How To Make Tinctures
Tinctures are among the most important methods of herbal medicine making you can learn, because of their potency, versatility, portability, and long shelf life. Fortunately, making a good tincture isn’t much harder than making a nice cup of tea.
Administration and Dosage Guidelines
Tincture doses are usually measured by the dropperful, with the assumption that you’re working from a dose bottle that is 1 to 4 fluid ounces in size and has a dropper top. Squeezing the dropper and allowing it to fill as much as possible makes 1 “dropperful” even though the entire glass dropper won’t be filled to the top. A dropperful equals approximately 30 drops. Measured strictly, this will be about 1 millilitre of liquid per dropperful.
Most tinctures are taken in doses of 1 to 4 droppersful, 3 to 5 times per day.
If you don’t have any dropper tops on hand, use a teaspoon. One teaspoon is equivalent to about 5 millilitres, so if the remedy calls for a dose of 2 to 4 droppersful, you can use 1/2 to 1 teaspoon and it will be close enough.
Shelf Life and Storage Guidelines
Tinctures should be stored in colored glass bottles, or kept in a dark place, to prevent degradation from light exposure. For long-term storage, use a bottle with a flat cap rather than a dropper top – the rubber in the dropper will degrade over time if exposed to alcohol fumes.
If stored properly, tinctures will retain full potency for 5 to 10 years, or even longer.
Necessary Tools, Equipment, or Ingredients
If using fresh, let wilt for a half day or so spread out on brown paper bags or a clean tabletop, this will allow some water content to evaporate. Then chop or run through a blender before you put in the jar and add the alcohol.
- Vodka, or Brandy.
Other alcoholic beverages can be used as long as they are 80 or 100 proof (40 to 50 percent alcohol content).
- Mason jars of various sizes for maceration.
- Dosage and storage bottles
Preparing Remedies – Step by Step
Fill a mason jar half to three-fourths full with the herb you want to tincture. If using roots, which tend to swell in liquid, stay on the half-full side. If using leaves or flowers, fill to the three-fourths mark. Fill the jar to the top with alcohol.
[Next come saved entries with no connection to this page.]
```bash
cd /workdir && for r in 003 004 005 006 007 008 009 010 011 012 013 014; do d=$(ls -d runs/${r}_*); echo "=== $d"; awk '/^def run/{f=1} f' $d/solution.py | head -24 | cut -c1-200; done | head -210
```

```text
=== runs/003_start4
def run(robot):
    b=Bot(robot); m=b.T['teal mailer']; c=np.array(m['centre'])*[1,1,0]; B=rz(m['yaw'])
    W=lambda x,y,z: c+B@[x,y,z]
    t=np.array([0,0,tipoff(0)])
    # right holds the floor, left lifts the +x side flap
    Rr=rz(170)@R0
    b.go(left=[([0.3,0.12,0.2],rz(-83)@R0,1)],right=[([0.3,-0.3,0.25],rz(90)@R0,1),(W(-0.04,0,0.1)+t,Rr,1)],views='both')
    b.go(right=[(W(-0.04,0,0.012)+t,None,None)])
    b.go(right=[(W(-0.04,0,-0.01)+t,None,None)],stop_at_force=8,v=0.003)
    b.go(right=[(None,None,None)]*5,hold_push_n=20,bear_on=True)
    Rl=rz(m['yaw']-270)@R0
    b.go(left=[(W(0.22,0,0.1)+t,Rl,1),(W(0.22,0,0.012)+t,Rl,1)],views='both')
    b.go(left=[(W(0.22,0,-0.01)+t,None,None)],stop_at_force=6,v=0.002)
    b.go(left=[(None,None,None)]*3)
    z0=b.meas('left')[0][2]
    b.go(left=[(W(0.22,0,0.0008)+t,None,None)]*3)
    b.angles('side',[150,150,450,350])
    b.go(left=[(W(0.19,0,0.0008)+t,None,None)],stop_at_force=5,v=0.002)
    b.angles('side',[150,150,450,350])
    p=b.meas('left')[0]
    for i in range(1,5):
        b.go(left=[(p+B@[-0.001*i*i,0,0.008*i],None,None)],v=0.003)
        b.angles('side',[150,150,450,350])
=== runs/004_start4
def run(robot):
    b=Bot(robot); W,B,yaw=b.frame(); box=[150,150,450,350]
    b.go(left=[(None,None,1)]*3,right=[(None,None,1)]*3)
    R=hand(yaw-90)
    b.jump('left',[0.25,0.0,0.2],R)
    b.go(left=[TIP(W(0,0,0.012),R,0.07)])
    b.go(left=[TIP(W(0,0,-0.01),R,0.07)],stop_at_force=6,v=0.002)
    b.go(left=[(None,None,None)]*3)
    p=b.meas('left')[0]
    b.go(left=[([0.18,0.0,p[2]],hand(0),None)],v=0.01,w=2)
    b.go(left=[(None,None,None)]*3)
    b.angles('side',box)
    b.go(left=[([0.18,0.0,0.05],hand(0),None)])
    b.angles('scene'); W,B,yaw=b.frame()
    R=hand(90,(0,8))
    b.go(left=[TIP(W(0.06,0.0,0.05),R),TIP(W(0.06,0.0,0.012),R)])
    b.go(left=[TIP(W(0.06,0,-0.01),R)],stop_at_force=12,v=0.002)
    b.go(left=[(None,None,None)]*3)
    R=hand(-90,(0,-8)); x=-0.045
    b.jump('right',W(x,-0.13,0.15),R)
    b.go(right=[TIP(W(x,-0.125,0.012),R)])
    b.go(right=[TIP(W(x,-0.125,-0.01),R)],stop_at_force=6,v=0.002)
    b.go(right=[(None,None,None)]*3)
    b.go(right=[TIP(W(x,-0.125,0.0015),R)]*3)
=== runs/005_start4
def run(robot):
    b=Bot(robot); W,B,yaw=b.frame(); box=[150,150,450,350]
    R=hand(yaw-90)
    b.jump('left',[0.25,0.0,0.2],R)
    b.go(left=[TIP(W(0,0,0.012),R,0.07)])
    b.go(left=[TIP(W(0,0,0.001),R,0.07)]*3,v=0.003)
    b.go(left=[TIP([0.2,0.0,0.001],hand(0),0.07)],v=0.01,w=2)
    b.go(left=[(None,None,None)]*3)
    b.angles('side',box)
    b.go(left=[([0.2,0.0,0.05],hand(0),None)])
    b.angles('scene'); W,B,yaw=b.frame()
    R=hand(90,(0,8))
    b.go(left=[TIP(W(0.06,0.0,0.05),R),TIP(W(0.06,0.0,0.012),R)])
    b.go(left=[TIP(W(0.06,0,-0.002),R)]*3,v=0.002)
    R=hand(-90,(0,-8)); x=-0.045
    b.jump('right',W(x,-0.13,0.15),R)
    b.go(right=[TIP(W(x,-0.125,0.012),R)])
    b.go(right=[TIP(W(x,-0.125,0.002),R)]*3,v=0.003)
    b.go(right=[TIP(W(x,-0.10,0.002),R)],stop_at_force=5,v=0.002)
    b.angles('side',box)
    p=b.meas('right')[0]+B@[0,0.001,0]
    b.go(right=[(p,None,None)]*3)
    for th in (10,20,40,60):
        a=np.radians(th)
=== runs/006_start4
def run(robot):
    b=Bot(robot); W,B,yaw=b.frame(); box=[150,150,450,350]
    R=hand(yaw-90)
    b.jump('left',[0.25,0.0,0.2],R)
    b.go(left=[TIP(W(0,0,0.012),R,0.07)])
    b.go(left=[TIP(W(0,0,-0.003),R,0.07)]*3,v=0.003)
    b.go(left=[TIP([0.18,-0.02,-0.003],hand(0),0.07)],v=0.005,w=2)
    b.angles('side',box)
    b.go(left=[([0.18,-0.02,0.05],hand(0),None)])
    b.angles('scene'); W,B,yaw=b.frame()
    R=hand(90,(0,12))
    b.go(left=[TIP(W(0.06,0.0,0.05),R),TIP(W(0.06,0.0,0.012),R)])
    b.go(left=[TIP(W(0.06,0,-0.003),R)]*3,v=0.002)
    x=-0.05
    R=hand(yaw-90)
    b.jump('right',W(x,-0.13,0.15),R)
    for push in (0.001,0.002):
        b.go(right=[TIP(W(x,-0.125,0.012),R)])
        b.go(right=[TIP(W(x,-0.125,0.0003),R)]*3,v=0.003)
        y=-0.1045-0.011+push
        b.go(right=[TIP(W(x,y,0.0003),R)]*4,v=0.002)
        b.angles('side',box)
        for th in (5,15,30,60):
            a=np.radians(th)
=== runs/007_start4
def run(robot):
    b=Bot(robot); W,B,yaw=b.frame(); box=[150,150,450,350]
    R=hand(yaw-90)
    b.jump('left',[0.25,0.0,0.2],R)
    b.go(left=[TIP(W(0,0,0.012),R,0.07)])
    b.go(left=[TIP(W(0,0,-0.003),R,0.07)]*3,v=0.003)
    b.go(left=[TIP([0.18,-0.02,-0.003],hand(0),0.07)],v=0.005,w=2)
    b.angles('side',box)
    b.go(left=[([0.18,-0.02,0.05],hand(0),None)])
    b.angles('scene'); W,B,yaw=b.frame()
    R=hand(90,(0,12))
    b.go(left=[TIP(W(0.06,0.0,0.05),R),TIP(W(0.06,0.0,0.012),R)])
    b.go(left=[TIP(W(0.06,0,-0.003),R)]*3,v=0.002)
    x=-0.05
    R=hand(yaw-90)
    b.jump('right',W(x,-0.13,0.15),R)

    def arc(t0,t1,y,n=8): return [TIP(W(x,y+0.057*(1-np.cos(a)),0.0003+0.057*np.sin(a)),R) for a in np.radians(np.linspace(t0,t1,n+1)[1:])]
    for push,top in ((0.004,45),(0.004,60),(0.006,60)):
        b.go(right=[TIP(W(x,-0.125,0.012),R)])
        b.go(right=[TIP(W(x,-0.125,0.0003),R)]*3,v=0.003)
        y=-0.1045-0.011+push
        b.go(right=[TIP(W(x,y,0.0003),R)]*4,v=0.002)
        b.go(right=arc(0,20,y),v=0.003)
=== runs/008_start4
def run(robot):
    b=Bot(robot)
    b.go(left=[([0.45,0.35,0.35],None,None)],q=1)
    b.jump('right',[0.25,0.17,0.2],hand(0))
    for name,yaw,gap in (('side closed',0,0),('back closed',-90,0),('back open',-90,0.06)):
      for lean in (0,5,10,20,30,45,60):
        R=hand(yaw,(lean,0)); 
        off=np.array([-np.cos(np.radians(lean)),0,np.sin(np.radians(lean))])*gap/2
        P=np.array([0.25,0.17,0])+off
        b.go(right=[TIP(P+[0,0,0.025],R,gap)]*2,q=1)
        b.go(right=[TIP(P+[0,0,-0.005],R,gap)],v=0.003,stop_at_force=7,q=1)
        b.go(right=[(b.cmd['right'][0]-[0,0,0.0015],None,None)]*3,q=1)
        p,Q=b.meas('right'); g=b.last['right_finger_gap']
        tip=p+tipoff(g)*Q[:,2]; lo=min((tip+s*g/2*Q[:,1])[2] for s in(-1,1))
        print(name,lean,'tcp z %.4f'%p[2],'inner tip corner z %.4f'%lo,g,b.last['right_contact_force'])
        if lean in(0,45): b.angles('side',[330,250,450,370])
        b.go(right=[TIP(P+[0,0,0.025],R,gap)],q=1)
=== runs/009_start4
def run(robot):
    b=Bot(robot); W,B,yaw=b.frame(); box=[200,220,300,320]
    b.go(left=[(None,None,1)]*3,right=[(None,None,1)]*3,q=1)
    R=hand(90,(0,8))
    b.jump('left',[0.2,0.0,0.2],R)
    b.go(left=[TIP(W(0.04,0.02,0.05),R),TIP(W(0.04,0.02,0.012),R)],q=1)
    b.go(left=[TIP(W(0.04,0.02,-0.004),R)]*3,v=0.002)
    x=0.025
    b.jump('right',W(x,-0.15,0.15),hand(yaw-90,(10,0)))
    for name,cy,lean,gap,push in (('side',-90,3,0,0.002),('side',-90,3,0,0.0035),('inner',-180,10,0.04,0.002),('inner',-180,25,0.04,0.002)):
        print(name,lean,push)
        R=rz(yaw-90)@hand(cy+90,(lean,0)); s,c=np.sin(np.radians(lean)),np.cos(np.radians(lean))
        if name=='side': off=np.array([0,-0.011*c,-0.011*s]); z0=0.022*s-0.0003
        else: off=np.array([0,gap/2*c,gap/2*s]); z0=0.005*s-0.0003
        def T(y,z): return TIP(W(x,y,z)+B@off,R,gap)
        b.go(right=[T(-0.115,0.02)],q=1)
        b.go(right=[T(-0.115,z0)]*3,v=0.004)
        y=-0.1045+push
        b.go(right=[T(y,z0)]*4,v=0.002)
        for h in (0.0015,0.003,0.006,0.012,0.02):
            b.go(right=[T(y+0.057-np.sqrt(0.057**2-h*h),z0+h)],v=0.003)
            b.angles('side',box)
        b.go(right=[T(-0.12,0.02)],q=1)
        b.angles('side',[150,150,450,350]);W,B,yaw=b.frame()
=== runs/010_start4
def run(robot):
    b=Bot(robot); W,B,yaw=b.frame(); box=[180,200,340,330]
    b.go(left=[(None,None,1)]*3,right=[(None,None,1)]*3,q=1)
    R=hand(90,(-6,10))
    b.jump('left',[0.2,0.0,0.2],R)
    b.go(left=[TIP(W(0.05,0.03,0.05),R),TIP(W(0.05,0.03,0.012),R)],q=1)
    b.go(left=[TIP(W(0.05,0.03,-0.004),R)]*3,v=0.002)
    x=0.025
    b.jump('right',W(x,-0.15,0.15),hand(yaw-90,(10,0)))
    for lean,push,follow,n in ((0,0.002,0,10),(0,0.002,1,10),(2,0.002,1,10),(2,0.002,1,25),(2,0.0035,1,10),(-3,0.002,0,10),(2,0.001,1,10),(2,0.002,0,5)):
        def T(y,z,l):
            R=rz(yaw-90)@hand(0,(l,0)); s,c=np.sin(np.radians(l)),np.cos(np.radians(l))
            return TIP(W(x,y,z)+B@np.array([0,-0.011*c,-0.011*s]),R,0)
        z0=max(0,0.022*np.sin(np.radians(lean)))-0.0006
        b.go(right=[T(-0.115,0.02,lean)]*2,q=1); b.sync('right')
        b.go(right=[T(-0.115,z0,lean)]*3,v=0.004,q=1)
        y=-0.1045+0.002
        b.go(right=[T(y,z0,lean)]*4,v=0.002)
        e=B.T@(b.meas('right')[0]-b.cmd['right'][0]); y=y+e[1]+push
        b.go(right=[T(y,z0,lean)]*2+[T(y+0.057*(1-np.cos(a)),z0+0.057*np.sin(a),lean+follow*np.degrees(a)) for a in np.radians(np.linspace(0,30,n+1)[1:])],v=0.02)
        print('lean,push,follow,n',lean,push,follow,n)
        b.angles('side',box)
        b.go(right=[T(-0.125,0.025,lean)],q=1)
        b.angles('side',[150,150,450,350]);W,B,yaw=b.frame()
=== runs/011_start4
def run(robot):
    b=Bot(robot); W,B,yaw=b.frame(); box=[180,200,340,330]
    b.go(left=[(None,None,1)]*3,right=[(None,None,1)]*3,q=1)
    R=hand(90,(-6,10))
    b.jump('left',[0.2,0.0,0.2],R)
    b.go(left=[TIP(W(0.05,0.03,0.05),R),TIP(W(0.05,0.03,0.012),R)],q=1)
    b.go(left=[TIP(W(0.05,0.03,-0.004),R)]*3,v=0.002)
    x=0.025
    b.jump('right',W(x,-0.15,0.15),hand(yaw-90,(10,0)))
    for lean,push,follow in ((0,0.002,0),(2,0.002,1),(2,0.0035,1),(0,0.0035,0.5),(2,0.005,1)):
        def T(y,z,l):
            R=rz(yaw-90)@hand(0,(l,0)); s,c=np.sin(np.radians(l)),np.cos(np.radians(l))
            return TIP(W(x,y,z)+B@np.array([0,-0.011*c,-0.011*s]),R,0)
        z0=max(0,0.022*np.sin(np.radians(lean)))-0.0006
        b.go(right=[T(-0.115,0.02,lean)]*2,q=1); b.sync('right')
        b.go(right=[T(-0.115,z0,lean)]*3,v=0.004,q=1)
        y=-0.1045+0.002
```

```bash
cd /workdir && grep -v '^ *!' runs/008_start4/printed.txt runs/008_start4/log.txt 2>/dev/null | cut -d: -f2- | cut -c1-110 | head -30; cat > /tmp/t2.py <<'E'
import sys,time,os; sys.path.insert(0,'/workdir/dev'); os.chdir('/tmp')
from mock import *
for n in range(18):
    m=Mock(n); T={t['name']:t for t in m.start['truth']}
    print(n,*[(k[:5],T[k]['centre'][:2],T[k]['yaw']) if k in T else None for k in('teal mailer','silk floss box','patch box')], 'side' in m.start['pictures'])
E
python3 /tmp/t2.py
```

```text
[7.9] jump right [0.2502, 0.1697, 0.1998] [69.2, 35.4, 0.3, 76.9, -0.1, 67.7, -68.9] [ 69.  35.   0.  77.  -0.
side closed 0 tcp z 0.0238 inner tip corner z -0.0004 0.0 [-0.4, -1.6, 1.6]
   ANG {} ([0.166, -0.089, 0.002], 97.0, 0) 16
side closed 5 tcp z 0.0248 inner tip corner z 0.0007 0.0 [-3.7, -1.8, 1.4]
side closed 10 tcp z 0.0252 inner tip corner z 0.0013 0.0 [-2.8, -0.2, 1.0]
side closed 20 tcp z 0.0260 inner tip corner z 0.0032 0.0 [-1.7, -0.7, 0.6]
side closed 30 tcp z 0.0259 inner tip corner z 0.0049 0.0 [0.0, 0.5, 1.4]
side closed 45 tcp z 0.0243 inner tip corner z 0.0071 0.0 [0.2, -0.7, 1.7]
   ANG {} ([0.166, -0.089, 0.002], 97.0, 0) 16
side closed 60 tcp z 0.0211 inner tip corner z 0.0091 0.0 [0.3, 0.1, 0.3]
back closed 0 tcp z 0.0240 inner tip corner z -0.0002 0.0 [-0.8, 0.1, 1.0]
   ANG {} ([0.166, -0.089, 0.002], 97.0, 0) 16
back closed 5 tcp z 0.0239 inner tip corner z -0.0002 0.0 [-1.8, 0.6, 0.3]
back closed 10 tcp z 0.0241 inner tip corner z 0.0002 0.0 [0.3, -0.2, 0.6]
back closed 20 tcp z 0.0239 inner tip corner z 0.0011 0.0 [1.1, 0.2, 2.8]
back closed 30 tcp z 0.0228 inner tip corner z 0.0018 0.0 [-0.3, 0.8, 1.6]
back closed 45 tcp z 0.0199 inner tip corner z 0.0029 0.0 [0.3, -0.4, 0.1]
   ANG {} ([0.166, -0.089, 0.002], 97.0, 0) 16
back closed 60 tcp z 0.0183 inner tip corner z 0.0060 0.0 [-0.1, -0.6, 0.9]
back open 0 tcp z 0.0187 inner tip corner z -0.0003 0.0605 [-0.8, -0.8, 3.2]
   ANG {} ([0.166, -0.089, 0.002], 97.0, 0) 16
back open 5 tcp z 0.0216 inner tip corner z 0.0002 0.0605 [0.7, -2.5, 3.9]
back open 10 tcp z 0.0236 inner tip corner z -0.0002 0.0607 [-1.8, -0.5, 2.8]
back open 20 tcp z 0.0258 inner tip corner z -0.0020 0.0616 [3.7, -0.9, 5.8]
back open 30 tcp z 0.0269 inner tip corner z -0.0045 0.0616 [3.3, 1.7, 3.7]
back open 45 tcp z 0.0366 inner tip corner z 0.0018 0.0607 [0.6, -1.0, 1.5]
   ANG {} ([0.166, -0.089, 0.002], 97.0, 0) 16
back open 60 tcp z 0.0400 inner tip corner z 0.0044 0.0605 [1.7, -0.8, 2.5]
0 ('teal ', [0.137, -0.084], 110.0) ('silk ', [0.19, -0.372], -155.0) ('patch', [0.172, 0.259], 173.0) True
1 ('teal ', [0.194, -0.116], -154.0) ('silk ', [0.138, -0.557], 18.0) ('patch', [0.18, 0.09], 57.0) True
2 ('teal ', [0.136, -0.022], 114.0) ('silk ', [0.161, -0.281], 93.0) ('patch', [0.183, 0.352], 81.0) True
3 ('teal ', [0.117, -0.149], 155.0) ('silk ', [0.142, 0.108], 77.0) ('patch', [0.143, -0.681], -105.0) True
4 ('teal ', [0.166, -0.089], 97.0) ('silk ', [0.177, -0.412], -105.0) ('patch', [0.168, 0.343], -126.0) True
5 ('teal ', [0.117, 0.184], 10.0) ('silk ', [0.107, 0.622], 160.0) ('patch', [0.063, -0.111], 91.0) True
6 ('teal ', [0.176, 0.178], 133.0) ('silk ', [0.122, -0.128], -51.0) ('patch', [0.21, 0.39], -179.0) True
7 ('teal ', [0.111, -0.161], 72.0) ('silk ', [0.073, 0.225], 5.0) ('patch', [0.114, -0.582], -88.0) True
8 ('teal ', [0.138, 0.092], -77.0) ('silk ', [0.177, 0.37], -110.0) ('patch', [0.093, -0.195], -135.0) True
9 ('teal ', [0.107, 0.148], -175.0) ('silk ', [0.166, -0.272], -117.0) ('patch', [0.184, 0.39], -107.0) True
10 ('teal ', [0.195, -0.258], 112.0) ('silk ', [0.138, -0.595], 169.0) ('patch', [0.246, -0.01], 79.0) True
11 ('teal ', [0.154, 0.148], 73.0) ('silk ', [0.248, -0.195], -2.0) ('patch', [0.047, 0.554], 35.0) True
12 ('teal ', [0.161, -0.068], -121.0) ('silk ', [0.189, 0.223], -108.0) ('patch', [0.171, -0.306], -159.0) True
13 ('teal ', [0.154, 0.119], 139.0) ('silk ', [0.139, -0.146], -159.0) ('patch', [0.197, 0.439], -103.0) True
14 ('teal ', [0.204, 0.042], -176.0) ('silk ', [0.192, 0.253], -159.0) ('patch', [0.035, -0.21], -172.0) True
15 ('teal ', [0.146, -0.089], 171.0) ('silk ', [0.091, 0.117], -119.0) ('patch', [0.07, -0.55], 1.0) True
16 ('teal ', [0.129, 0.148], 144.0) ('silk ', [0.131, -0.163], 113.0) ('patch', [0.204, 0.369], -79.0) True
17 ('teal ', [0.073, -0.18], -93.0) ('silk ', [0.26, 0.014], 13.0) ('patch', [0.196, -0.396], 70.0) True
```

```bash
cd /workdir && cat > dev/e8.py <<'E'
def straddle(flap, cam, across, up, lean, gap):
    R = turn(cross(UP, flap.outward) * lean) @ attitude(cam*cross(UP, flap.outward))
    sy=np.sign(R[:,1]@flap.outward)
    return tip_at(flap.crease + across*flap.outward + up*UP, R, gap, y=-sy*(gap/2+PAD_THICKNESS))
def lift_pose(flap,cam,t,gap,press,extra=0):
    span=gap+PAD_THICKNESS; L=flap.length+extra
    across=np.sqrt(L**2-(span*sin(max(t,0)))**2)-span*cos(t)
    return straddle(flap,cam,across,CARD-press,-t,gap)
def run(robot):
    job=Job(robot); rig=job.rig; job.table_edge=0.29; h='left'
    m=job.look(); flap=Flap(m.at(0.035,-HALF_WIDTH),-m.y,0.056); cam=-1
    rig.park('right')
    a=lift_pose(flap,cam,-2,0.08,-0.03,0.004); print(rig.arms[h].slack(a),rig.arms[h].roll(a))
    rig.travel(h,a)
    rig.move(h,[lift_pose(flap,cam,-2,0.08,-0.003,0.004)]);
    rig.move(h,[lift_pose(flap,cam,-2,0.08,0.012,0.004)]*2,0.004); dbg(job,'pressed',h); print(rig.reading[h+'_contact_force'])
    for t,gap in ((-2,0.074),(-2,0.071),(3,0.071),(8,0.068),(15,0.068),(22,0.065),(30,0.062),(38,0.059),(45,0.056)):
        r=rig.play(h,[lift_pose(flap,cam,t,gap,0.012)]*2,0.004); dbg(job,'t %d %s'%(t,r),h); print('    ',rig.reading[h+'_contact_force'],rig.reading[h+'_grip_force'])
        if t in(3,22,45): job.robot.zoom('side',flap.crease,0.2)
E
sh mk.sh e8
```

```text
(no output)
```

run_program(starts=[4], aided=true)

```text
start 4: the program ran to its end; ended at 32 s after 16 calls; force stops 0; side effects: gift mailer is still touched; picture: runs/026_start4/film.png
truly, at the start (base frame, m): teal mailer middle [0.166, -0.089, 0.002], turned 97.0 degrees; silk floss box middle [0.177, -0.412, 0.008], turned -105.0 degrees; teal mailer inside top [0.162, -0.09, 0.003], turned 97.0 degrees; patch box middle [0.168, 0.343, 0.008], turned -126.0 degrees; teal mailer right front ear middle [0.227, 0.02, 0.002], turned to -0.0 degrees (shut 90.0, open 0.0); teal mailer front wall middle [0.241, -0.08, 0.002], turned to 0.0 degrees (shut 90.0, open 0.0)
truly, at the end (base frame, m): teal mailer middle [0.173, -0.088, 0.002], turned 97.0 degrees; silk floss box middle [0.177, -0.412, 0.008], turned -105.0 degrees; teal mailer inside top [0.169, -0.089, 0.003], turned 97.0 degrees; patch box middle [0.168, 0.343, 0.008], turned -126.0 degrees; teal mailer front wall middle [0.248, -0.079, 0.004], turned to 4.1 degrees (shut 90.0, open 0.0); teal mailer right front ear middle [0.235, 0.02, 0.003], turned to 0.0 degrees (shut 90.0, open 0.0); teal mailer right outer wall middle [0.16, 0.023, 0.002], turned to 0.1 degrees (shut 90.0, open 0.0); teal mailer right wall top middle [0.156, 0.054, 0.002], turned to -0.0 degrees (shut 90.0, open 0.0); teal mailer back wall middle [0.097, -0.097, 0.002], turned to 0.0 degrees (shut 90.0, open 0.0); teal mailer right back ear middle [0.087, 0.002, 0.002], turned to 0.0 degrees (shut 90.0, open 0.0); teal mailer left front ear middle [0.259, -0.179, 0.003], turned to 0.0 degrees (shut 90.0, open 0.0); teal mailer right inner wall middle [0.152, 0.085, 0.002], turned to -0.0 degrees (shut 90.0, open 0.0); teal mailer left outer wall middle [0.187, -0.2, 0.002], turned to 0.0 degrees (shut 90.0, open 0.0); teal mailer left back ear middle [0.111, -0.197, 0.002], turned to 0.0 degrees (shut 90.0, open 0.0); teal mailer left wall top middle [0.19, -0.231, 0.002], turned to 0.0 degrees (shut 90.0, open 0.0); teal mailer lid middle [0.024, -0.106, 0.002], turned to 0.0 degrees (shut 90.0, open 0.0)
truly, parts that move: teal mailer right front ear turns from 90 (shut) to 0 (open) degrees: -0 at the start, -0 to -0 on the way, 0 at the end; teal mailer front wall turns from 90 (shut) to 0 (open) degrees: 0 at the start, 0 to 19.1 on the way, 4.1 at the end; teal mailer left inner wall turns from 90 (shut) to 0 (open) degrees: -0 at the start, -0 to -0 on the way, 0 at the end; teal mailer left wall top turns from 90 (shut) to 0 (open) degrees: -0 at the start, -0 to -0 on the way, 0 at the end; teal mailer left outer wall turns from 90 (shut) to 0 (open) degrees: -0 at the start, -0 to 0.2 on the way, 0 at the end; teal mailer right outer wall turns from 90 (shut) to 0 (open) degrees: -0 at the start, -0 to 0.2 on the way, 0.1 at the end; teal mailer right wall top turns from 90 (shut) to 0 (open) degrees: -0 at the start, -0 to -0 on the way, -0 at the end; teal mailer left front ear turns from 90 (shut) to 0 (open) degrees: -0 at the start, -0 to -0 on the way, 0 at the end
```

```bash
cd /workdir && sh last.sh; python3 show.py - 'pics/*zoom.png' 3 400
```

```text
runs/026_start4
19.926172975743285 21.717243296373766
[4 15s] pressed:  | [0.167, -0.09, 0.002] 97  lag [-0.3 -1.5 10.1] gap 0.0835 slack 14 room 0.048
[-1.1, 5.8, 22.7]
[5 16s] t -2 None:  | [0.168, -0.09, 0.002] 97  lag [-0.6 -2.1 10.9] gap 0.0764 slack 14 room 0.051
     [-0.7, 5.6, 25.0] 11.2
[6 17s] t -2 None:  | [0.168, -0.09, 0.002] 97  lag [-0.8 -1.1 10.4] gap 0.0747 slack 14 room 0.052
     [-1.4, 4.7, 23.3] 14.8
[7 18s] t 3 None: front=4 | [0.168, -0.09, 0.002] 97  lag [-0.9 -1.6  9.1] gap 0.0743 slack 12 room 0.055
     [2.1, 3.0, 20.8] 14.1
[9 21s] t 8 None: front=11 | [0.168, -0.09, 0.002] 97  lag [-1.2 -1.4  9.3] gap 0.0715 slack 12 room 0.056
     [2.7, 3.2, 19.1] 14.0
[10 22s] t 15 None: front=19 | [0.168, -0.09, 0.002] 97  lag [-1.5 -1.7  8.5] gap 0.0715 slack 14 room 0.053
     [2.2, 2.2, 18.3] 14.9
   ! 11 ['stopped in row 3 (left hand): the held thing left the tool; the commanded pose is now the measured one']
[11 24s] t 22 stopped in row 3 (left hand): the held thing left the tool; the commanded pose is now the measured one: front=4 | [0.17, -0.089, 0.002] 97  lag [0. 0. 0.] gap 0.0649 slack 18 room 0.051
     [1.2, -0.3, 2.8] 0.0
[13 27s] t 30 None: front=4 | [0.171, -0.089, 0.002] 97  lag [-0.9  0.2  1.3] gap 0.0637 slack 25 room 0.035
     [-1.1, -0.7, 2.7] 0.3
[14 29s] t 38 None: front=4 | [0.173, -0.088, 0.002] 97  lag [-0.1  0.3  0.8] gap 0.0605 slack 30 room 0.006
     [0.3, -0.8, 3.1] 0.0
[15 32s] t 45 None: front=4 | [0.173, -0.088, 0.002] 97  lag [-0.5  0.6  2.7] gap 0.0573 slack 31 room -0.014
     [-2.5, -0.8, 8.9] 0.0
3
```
Close securely and label the jar, including the date you started. For example: Chamomile tincture in vodka, 50 % alcohol, 1/3/2018.
Macerate (allow the herbs to infuse in the alcohol) for 4 weeks. Shake the bottle every day or so to encourage maximum constituent release. Otherwise, keep in a cool, dark place.
Strain, re-bottle in colored glass vials, and add the finish date to the label.
- Small amounts are effective.
For herbs with unappealing flavors, you can get an effective dose without having to drink a pot of tea.
Tinctures can be taken as they are, blended into formulas, or mixed with other ingredients, as in elixirs and liniments.
Tincture dose bottles can be carried easily in a bag or stashed in a drawer at work, and are ready to take as soon as you need them.
- Long shelf life.
Tinctures can last decades if properly stored.
- Contain alcohol.
Tinctures cannot be used by those who cannot consume alcohol due to liver problems, being a recovering alcoholic, religious reasons, or other situations in which alcohol is not advised or appropriate.
- Preparation time.
Tinctures made by maceration take at least 2 weeks, usually 1 month, to be ready. You’ll have to plan ahead.
There is some variation in tincture-making processes, and more precise methods use weights and measures to arrive at a standardized ratio of plant matter to solvent often seen on a tincture bottle as a ratio such as 1:5, indicating that each 5 millilitres of tincture carries the equivalent of 1 gram of herb material. The simple maceration method described here will suffice in most situations.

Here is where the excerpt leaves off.